What happened is that a major global conglomerate with far-flung investments — the Los Angeles Dodgers — agreed to spend wads of cash to consolidate ownership of some of the premiere assets in the market, one of which is Mookie Betts. 

Admittedly, “Mookie Betts” is a name you might select for a lovable golden retriever with floppy ears. But alas, this Mookie Betts is no innocent pup, but rather what a Silicon Valley venture capitalist might call a “unicorn,” or a category-leading entrant in a field where consolidation is rapidly occurring and it’s good to get in on the momentum while you can. Mookie Betts is what you could call a “generational” baseball player, outfitted to the cap-bill with talent you rarely encounter. What Nolan Arenado is to the Colorado Rockies, Mookie Betts is (or was) times two to the Boston Red Sox, which plays in this story the role of seller cashing out to buyer, of scrappy entrepreneur taking the offer from the jet-setter CEO. 

When the Dodgers, already flush with All Star-caliber talent throughout the lineup, announced they were on the verge of adding Mookie Betts, it was the equivalent of the 2017 transaction in which Amazon.com Inc. acquired the grocery retailer Whole Foods, assuring that it is now impossible to buy anything in America without paying Jeff Bezos. 

This is no stretch. What’s happening in baseball, and is encapsulated in the Mookie-goes-to-Los Angeles tale, is the same thing that is happening across the U.S. economy, which is that big companies are getting big enough not only to dominate their categories but to more or less dominate the planet. If you hadn’t noticed, wealth is now concentrated to such a degree that about six people now control the world’s riches, and the rest of us, like children transfixed in snowfall, stick our tongues out and hope to catch a flake or two. 

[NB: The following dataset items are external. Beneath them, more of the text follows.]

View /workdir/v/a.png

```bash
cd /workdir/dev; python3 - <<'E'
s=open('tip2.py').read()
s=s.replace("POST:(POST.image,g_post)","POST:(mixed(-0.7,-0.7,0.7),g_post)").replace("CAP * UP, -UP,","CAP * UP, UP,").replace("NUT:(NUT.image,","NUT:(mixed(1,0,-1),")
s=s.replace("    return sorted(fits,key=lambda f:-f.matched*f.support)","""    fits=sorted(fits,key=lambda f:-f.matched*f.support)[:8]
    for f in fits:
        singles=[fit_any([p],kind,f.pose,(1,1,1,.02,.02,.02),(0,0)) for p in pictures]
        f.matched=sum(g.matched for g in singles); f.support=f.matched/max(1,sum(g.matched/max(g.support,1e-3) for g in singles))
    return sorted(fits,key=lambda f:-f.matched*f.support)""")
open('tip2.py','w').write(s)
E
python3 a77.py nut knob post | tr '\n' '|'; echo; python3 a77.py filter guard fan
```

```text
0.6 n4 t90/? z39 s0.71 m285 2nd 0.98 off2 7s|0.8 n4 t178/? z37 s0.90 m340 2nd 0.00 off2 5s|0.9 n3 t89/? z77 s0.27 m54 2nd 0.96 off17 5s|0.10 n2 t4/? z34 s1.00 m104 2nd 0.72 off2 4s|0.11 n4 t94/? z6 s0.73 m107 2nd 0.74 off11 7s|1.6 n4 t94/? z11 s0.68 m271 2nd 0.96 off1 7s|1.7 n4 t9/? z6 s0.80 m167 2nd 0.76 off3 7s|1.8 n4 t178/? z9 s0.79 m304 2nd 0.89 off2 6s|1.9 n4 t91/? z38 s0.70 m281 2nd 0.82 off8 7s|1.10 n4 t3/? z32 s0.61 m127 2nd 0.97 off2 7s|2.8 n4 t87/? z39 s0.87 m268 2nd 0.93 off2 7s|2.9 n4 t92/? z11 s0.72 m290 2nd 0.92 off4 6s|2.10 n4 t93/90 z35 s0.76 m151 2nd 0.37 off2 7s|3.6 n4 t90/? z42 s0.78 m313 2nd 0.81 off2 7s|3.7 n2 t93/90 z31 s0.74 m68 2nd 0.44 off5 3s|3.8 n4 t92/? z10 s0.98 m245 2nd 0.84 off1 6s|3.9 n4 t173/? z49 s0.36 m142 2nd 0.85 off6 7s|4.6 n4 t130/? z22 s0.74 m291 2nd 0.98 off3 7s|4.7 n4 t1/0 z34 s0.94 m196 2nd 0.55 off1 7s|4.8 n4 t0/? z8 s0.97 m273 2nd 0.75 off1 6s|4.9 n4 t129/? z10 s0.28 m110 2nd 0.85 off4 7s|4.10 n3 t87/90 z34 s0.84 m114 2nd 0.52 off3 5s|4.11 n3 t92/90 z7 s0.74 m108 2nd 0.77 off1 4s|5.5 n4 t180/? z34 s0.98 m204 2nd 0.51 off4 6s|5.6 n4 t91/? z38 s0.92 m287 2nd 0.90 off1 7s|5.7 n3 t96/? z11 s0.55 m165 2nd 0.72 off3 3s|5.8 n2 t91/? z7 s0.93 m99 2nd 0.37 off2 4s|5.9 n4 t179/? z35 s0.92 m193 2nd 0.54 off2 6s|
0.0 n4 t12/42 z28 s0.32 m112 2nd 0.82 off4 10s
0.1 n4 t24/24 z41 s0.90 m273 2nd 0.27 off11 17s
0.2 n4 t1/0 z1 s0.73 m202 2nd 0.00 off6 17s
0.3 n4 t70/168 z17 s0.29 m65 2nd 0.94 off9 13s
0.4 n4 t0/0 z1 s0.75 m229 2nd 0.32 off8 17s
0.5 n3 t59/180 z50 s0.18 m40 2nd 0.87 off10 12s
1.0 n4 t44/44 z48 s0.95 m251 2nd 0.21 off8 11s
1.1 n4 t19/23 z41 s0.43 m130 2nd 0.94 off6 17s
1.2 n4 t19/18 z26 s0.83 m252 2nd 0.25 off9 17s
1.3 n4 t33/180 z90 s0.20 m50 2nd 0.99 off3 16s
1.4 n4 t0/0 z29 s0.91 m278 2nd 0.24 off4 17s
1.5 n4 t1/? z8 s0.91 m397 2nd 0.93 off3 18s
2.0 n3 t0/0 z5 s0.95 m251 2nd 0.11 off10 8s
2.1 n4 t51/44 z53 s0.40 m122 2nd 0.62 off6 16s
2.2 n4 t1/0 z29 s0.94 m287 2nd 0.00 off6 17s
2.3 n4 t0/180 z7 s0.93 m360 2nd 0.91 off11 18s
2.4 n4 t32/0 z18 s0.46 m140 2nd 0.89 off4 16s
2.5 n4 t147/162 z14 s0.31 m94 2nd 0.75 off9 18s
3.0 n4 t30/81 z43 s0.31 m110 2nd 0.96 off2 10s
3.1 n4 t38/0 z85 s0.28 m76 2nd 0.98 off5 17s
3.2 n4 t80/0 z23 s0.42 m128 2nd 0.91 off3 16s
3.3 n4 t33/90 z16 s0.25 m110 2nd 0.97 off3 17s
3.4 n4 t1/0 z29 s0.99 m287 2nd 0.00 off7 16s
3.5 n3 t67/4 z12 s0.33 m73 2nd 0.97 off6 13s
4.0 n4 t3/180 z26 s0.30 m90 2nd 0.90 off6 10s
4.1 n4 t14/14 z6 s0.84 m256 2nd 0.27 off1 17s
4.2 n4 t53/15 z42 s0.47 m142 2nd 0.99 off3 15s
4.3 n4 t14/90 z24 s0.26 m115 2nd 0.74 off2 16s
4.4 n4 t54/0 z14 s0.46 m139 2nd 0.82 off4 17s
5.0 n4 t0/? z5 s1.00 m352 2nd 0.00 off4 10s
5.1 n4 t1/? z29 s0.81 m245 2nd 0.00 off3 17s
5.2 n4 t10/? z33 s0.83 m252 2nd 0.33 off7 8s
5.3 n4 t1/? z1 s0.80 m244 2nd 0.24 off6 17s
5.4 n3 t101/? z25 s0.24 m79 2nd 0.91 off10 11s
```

What this means for baseball is that if you are the Colorado Rockies – and here, let’s pause to consider how fortunate we are that we are not the Colorado Rockies – you have about as much chance of competing with the fat-cat Dodgers as you do of launching an upstart competitor to Whole Foods. The odds aren’t good when your larger rival (Amazon) has a market capitalization now exceeding $1 trillion, whereas you’re counting on Uncle Gerald to float you $50,000 to lease that empty building on South Broadway. Also, you’re going to need some broccoli.

Whether you should care about the trajectory of Major League Baseball – the asset consolidation, the rich-get-richer ethos, the disappearance of a middle class – is your call, but for some of us, the trend lines do not seem favorable, given that on occasion when we visit Coors Field to catch a ballgame, we’d prefer to suspend disbelief long enough to think that our team might have a fighting chance of, you know, winning or something. 

On second thought, it’s more than that: We’d like to believe, naïve though we may be, that somewhere across baseball’s fruited plain there is a chance for an American renaissance story to unfold, for the little guy to gobsmack the big guy, for a ragamuffin bunch of determined athletes to take it to The Man. We pine for the Kansas City Royals of 2015, a nondescript bunch who managed to scrap their way into the World Series and win the damn thing. 

That season now seems like a very long time ago, and as we watch the corporate machinery vacuum up the A-list talent and deposit it onto the L.A. Dodgers roster, it’s hard not to be a bit nostalgic about a baseball past that, like a bygone USA, managed to spread the wealth at least a little bit. The rich-get-ridiculously-richer storyline has the tendency to deflate most of the joy, even before the first 99 MPH fastball thwocks the catcher’s mitt loud enough to echo across Blake Street. It’s true in early spring that anything could happen in baseball, but it’s honestly hard not to think the outcome of this season is already scripted. As an easy NL West favorite, the Dodgers were good to begin with. Now they’re even better. To be truthful, they’re Betts.